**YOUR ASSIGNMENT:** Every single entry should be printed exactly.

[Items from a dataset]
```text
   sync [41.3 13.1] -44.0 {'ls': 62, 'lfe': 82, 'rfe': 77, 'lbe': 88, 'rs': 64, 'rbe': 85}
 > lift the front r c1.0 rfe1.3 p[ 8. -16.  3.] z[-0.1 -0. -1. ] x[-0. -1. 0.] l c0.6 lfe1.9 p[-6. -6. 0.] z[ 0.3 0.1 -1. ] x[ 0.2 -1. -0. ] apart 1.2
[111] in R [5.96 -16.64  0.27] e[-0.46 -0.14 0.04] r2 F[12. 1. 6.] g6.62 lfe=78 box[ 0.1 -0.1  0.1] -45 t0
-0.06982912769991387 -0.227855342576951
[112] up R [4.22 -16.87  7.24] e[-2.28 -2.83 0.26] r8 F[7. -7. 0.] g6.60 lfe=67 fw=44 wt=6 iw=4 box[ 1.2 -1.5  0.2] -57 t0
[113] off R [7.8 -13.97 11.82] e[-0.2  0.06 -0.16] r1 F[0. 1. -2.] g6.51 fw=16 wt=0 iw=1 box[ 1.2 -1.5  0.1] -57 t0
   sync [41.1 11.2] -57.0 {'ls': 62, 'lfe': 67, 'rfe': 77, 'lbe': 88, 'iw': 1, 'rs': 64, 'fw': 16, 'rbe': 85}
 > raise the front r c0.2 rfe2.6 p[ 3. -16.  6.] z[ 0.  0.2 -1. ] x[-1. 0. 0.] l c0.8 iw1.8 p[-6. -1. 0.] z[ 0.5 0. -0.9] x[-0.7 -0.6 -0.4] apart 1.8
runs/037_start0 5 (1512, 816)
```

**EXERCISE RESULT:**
```text
   sync [41.3 13.1] -44.0 {'ls': 62, 'lfe': 82, 'rfe': 77, 'lbe': 88, 'rs': 64, 'rbe': 85}
 > lift the front r c1.0 rfe1.3 p[ 8. -16.  3.] z[-0.1 -0. -1. ] x[-0. -1. 0.] l c0.6 lfe1.9 p[-6. -6. 0.] z[ 0.3 0.1 -1. ] x[ 0.2 -1. -0. ] apart 1.2
[111] in R [5.96 -16.64  0.27] e[-0.46 -0.14 0.04] r2 F[12. 1. 6.] g6.62 lfe=78 box[ 0.1 -0.1  0.1] -45 t0
-0.06982912769991387 -0.227855342576951
[112] up R [4.22 -16.87  7.24] e[-2.28 -2.83 0.26] r8 F[7. -7. 0.] g6.60 lfe=67 fw=44 wt=6 iw=4 box[ 1.2 -1.5  0.2] -57 t0
[113] off R [7.8 -13.97 11.82] e[-0.2  0.06 -0.16] r1 F[0. 1. -2.] g6.51 fw=16 wt=0 iw=1 box[ 1.2 -1.5  0.1] -57 t0
   sync [41.1 11.2] -57.0 {'ls': 62, 'lfe': 67, 'rfe': 77, 'lbe': 88, 'iw': 1, 'rs': 64, 'fw': 16, 'rbe': 85}
 > raise the front r c0.2 rfe2.6 p[ 3. -16.  6.] z[ 0.  0.2 -1. ] x[-1. 0. 0.] l c0.8 iw1.8 p[-6. -1. 0.] z[ 0.5 0. -0.9] x[-0.7 -0.6 -0.4] apart 1.8
runs/037_start0 5 (1512, 816)
```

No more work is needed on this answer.